Published Jun 25, 2012
Rigo29
3 Posts
There is some discussion about our practice of checking AC fingerstick at 6:00 AM. In our hospital, meal trays arrive at around 8:00-8:30 AM for breakfast. How close to mealtime should we check BG? Will there be a significant change of BG levels two hours after checking it? If there's a coverage, who should give it (the nightshift RN or the dayshift RN).Is there an evidenced-based practice regarding the right timing and frequency of BG monitoring or nurses just follow the hospital norm?
Double-Helix, BSN, RN
3,377 Posts
With pediatrics, we do correction factors and carb counting. We check finger stick immediately before they eat to obtain the baseline glucose for the correction factor calculation. Then we give additional insulin based on their carb ratio. If the child is old enough to tell us what they will eat, we give the insulin right before they start eating. If they are young and don't know what they will eat, then we give them a half hour time window to eat the meal and give the insulin as soon as they are done eating.

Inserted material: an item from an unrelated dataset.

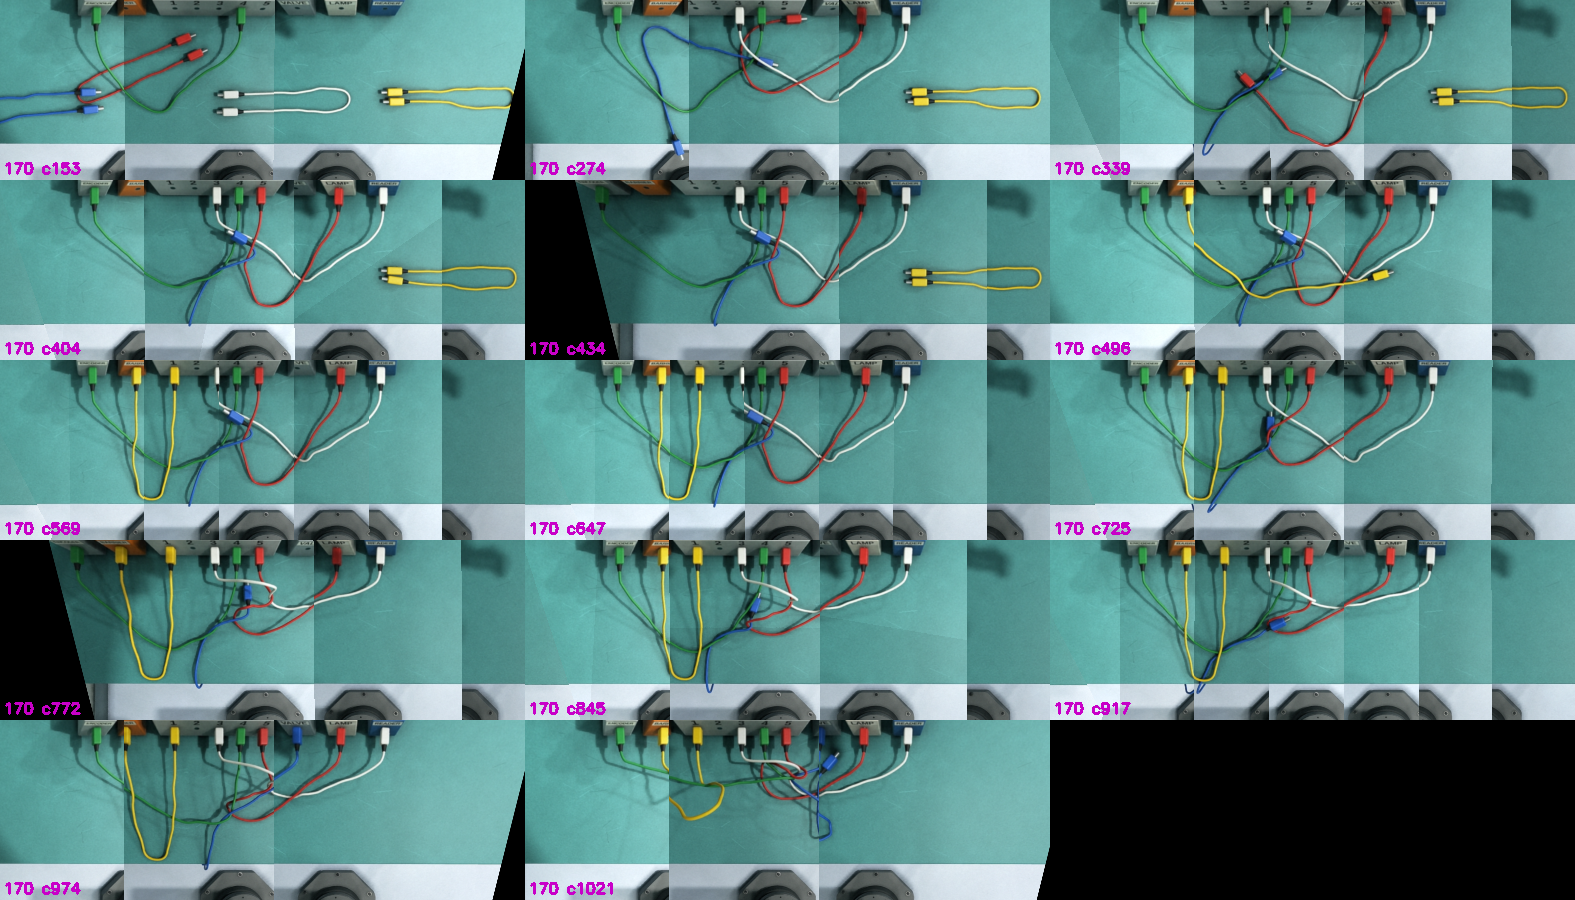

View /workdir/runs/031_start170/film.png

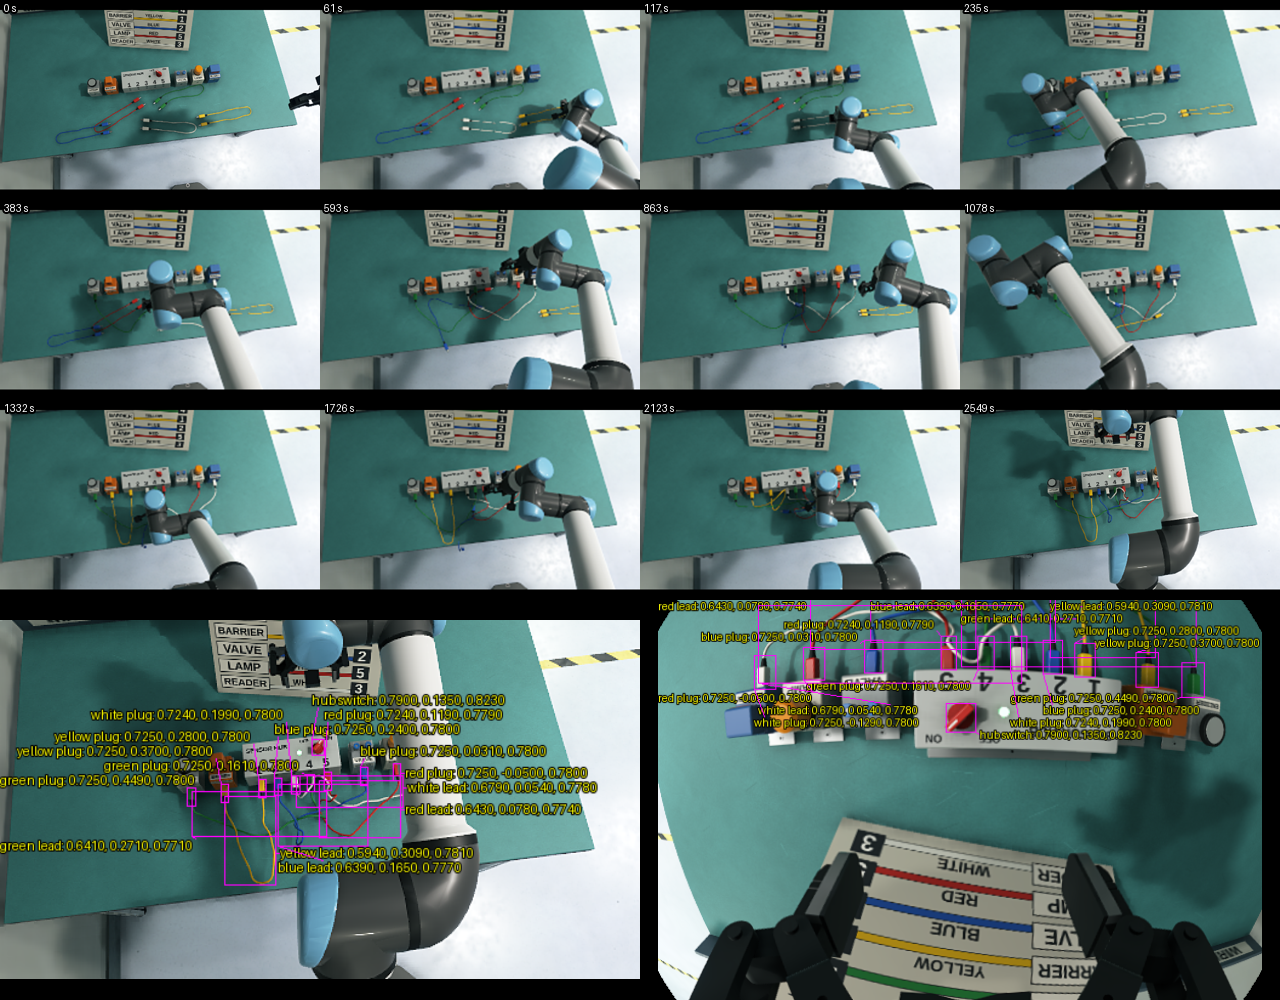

. Then we give additional insulin based on their carb ratio. If the child is old enough to tell us what they will eat, we give the insulin right before they start eating.
Thanks Ashley...we give insulin based on a sliding scale prescribed by MDs and not by I:C ratios.
Rob72, ASN, RN
685 Posts
Sliding scales are less than useless. If you are using Regular insulin (which I assume to be the case), the 0600 FS will give you a baseline for correction at mealtime, but is meaningless w/o a meal bolus ration. Translation: 0600 FS is 209, so you have 2 units of Regular ordered. Great. That will correct the 209, but does nothing to process the food being eaten at 0800. The next FSBS (I'm assuming 1000) is a shot in the dark, as the BS is on its way up, and the Reg is running out of steam. Docs don't like getting paged for acute hypoglycemia, and hospitals don't like paying staff to monitor as closely as is required.
Hospital policy rules the day, but one of the DNEs here should be able to send you towards one of numerous articles demonstrating that improved glycemic control (non SS) decreases M&M.
"The next FSBS (I'm assuming 1000) is a shot in the dark, as the BS is on its way up, and the Reg is running out of steam. Docs don't like getting paged for acute hypoglycemia, and hospitals don't like paying staff to monitor as closely as is required."
Thank you, Rob72...this is exactly our problem and it's even worse since we are also using Novolog which is supposed to be given 15 minutes prior to meal.
What astounds me is the screaming impetus for treating the "diabetic epidemic", but an utter lack of use, and training on, the insulin pump.
There is no reason that an inpatient could not have the sub-q cath placed, and use a simple (theft)alarm-equipped pump. Equally, as the sub-q glucose sensors evolve, there is also no valid reason not to have them wi-fi-ed to a central monitor, as we do in cardio, for real-time monitoring.
Also, while it might be "hard-core", the DON should be challenging the use of SS and BID FS orders and the use of Novolog/Humalog in relation to standards of care.